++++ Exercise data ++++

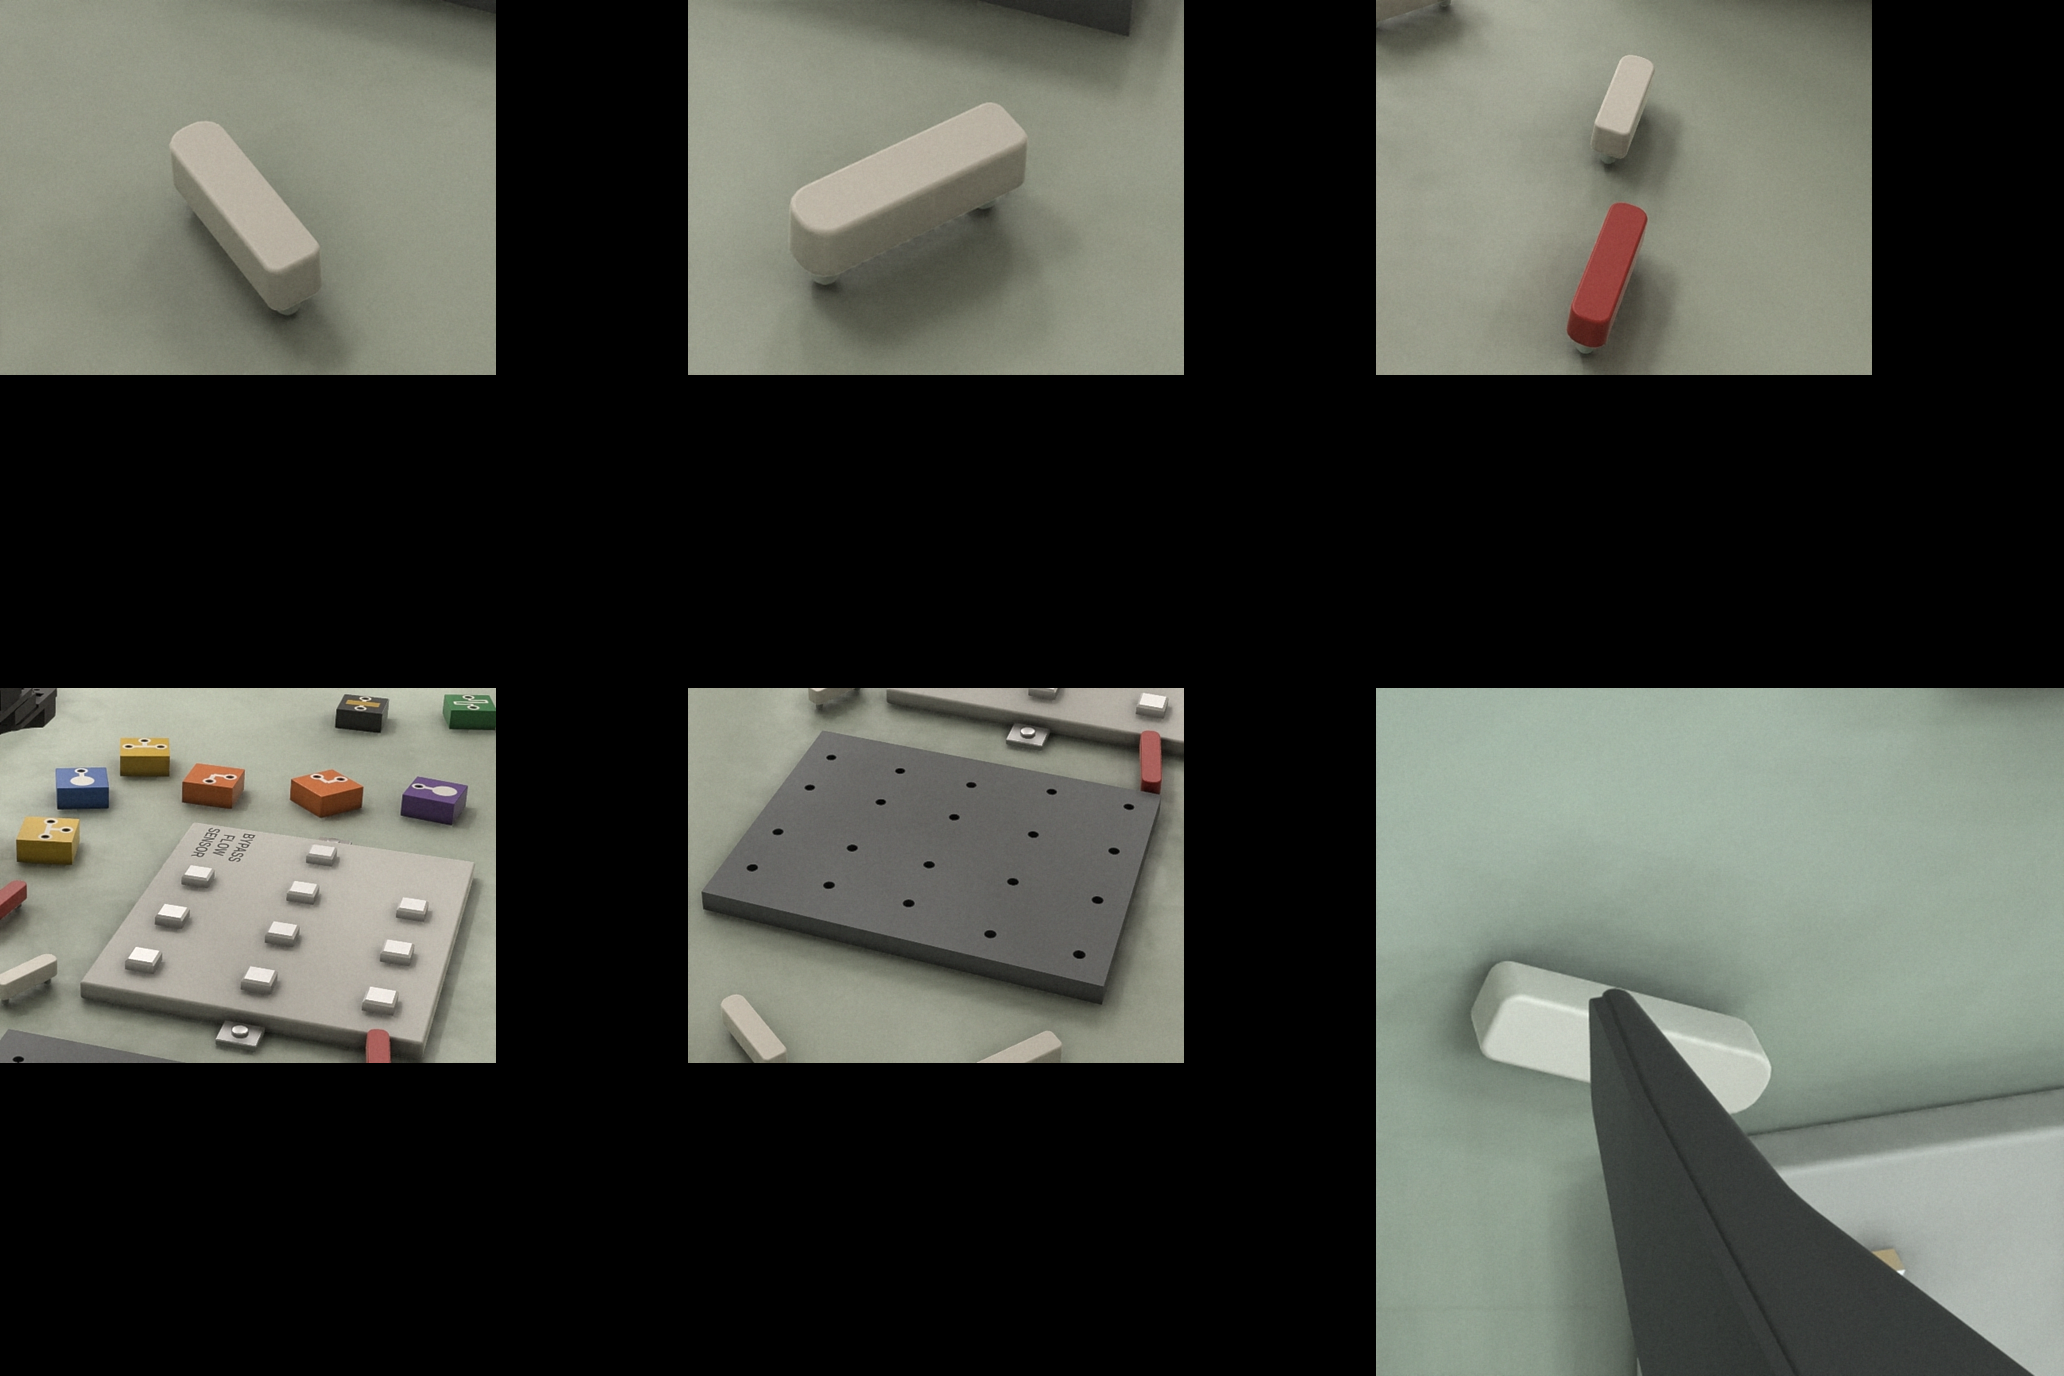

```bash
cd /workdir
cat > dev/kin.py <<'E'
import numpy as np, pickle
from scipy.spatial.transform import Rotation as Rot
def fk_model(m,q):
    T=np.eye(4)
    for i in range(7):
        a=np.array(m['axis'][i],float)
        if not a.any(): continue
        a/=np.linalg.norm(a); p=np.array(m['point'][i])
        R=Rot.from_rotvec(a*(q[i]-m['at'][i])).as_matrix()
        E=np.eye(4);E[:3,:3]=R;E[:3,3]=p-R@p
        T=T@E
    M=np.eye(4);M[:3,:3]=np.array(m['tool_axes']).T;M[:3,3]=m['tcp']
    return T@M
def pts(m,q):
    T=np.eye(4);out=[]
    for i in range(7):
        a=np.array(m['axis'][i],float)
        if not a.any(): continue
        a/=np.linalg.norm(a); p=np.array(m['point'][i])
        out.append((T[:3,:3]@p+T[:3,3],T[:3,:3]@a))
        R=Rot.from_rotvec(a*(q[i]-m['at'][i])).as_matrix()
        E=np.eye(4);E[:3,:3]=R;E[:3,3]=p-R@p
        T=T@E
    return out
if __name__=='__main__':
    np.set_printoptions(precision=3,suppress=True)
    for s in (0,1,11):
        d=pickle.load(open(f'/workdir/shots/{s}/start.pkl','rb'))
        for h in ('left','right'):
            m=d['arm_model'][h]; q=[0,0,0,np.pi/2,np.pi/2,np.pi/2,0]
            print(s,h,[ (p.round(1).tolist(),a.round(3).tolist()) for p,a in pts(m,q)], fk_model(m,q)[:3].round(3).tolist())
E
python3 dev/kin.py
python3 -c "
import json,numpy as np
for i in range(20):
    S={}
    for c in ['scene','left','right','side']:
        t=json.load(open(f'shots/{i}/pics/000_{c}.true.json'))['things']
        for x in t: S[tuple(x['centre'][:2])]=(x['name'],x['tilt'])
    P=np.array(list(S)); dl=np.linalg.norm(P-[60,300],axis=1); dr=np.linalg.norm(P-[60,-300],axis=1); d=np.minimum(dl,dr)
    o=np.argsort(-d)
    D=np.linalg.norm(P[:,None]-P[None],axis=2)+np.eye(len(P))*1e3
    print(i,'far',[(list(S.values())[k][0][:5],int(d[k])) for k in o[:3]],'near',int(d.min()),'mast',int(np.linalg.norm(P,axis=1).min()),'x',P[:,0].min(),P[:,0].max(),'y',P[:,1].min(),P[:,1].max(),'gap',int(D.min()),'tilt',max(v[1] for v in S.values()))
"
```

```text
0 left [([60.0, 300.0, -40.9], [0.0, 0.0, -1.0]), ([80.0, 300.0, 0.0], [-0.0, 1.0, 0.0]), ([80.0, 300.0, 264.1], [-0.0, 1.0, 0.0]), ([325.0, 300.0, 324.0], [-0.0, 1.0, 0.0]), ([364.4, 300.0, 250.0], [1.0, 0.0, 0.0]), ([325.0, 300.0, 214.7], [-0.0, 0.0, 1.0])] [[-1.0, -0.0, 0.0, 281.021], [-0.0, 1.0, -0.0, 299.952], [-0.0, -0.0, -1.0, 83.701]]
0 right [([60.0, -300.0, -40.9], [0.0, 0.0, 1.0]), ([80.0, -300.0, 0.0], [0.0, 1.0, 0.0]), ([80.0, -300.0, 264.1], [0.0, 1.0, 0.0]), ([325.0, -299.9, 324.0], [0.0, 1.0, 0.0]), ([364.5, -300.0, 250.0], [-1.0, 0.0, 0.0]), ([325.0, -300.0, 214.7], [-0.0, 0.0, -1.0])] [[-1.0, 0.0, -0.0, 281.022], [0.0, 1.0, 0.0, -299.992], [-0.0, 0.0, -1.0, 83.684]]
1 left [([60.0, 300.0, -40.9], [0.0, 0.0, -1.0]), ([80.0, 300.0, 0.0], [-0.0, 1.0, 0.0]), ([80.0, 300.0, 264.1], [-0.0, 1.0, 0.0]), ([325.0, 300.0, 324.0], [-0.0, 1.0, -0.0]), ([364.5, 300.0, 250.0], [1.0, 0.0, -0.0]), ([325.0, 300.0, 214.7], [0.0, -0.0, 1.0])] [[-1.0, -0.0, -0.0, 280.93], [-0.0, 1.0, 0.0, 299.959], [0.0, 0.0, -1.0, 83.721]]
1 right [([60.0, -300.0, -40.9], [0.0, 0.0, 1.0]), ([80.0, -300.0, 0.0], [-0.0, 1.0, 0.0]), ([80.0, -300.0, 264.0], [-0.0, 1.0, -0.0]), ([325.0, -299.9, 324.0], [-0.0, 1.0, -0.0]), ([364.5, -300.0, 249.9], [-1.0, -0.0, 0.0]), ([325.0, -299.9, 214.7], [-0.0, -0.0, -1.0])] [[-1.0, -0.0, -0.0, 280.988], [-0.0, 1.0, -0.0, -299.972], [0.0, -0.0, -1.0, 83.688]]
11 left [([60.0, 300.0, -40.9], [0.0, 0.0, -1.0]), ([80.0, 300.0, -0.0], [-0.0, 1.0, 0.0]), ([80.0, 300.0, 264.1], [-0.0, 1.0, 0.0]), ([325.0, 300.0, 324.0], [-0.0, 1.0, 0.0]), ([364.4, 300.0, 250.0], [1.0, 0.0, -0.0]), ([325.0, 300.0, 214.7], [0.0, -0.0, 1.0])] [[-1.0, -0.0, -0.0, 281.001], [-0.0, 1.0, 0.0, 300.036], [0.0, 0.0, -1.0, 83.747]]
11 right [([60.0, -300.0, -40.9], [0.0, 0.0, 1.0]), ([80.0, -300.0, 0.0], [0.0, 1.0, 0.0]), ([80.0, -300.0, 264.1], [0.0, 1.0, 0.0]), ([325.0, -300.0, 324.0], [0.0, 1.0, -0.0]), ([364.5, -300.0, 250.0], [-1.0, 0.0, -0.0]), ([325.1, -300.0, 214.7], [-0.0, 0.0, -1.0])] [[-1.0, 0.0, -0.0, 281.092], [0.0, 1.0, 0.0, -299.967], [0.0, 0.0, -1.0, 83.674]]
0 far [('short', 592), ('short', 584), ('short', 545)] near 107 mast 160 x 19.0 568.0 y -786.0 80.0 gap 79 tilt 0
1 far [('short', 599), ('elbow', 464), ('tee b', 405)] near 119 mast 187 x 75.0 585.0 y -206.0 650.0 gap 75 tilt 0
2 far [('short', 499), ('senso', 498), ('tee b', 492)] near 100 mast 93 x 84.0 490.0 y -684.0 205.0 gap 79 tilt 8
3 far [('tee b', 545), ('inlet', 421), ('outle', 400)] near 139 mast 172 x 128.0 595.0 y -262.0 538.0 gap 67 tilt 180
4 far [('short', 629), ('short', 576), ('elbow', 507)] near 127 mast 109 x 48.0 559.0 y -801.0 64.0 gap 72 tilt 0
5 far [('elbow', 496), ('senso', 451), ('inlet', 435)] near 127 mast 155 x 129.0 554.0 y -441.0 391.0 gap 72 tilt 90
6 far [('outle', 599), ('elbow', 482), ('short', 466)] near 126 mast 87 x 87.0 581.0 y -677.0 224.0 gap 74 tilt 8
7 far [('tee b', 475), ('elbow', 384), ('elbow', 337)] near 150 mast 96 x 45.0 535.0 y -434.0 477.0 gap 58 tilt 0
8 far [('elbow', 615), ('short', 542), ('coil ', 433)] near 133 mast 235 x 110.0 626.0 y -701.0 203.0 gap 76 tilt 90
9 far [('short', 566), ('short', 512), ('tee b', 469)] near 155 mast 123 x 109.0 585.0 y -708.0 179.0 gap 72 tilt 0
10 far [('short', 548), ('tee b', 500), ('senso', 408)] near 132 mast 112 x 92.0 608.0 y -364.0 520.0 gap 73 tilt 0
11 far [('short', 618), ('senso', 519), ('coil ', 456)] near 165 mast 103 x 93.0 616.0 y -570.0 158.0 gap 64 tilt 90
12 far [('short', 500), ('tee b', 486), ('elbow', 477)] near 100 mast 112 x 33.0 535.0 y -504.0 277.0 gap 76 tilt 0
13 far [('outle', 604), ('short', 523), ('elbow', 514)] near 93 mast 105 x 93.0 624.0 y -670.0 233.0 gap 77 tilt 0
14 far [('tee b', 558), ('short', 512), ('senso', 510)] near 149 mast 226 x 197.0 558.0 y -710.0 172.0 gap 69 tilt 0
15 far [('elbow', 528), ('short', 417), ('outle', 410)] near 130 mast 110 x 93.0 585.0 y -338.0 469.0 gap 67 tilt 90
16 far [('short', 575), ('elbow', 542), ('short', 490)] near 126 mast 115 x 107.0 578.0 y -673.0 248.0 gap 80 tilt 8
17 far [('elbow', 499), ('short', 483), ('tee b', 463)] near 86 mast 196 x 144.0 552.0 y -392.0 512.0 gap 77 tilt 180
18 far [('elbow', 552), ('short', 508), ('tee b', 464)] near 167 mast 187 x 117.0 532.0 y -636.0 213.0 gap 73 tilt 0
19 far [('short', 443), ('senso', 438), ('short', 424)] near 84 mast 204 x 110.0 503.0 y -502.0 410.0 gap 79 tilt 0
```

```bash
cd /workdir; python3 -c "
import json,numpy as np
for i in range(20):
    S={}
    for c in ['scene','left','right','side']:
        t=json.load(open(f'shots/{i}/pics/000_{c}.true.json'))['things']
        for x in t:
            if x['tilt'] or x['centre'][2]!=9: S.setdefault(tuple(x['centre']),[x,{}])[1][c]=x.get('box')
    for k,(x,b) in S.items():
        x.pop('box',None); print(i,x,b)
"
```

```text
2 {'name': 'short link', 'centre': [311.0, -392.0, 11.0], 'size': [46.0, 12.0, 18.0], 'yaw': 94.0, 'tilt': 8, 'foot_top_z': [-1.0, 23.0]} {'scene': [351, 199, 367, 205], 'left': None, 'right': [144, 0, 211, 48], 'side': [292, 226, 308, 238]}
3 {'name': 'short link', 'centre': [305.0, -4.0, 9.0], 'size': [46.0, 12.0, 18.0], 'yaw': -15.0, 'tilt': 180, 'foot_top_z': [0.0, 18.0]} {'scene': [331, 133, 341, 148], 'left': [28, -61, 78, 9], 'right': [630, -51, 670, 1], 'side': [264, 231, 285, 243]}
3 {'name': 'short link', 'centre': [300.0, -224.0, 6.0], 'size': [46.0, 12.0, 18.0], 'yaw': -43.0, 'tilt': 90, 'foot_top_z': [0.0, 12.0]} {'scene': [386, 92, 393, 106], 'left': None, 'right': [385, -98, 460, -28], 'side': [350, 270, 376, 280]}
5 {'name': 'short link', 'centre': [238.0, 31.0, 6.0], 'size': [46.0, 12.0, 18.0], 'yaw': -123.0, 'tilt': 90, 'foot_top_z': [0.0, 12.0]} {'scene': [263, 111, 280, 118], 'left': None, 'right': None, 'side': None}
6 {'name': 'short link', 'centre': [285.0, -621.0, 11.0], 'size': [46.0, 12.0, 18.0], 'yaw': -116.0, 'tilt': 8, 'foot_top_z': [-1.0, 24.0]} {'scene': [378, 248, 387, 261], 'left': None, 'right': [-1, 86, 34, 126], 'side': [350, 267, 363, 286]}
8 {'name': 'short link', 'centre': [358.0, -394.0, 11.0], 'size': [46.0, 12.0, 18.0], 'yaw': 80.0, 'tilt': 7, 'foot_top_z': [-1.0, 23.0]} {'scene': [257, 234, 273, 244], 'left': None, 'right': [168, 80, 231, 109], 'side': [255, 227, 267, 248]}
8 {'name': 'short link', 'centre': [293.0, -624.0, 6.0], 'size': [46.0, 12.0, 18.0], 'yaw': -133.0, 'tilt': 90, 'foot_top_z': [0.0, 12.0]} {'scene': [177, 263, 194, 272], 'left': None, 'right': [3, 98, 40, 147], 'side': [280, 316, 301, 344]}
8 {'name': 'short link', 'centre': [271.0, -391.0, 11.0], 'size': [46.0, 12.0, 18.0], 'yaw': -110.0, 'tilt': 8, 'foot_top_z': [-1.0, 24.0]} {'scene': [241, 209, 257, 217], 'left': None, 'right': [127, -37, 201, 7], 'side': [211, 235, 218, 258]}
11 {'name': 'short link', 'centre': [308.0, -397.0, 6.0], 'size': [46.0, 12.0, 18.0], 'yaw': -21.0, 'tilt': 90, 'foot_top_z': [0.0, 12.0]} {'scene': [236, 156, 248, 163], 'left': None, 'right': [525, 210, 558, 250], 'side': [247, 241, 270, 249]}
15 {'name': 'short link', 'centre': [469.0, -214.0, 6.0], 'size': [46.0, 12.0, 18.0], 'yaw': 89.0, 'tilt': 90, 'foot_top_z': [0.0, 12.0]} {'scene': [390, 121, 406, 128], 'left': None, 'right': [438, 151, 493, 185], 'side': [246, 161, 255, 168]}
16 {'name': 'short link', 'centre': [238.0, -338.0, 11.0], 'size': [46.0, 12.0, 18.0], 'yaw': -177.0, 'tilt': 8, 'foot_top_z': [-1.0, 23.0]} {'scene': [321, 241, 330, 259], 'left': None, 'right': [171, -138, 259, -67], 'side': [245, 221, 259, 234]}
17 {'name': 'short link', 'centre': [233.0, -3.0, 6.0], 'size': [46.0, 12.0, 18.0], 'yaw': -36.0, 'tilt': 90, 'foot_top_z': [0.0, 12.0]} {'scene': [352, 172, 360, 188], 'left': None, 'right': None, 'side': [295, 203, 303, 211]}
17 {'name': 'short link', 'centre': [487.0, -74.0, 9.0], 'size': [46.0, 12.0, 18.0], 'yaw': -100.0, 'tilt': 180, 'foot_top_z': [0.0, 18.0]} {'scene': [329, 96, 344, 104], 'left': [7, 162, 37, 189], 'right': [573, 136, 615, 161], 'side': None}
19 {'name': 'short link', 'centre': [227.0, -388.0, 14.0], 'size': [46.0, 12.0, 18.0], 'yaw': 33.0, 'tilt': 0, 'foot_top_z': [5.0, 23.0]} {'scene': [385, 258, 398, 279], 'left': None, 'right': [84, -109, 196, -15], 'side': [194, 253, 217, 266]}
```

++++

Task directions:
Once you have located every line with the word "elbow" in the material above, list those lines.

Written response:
1 far [('short', 599), ('elbow', 464), ('tee b', 405)] near 119 mast 187 x 75.0 585.0 y -206.0 650.0 gap 75 tilt 0
4 far [('short', 629), ('short', 576), ('elbow', 507)] near 127 mast 109 x 48.0 559.0 y -801.0 64.0 gap 72 tilt 0
5 far [('elbow', 496), ('senso', 451), ('inlet', 435)] near 127 mast 155 x 129.0 554.0 y -441.0 391.0 gap 72 tilt 90
6 far [('outle', 599), ('elbow', 482), ('short', 466)] near 126 mast 87 x 87.0 581.0 y -677.0 224.0 gap 74 tilt 8
7 far [('tee b', 475), ('elbow', 384), ('elbow', 337)] near 150 mast 96 x 45.0 535.0 y -434.0 477.0 gap 58 tilt 0
8 far [('elbow', 615), ('short', 542), ('coil ', 433)] near 133 mast 235 x 110.0 626.0 y -701.0 203.0 gap 76 tilt 90
12 far [('short', 500), ('tee b', 486), ('elbow', 477)] near 100 mast 112 x 33.0 535.0 y -504.0 277.0 gap 76 tilt 0
13 far [('outle', 604), ('short', 523), ('elbow', 514)] near 93 mast 105 x 93.0 624.0 y -670.0 233.0 gap 77 tilt 0
15 far [('elbow', 528), ('short', 417), ('outle', 410)] near 130 mast 110 x 93.0 585.0 y -338.0 469.0 gap 67 tilt 90
16 far [('short', 575), ('elbow', 542), ('short', 490)] near 126 mast 115 x 107.0 578.0 y -673.0 248.0 gap 80 tilt 8
17 far [('elbow', 499), ('short', 483), ('tee b', 463)] near 86 mast 196 x 144.0 552.0 y -392.0 512.0 gap 77 tilt 180
18 far [('elbow', 552), ('short', 508), ('tee b', 464)] near 167 mast 187 x 117.0 532.0 y -636.0 213.0 gap 73 tilt 0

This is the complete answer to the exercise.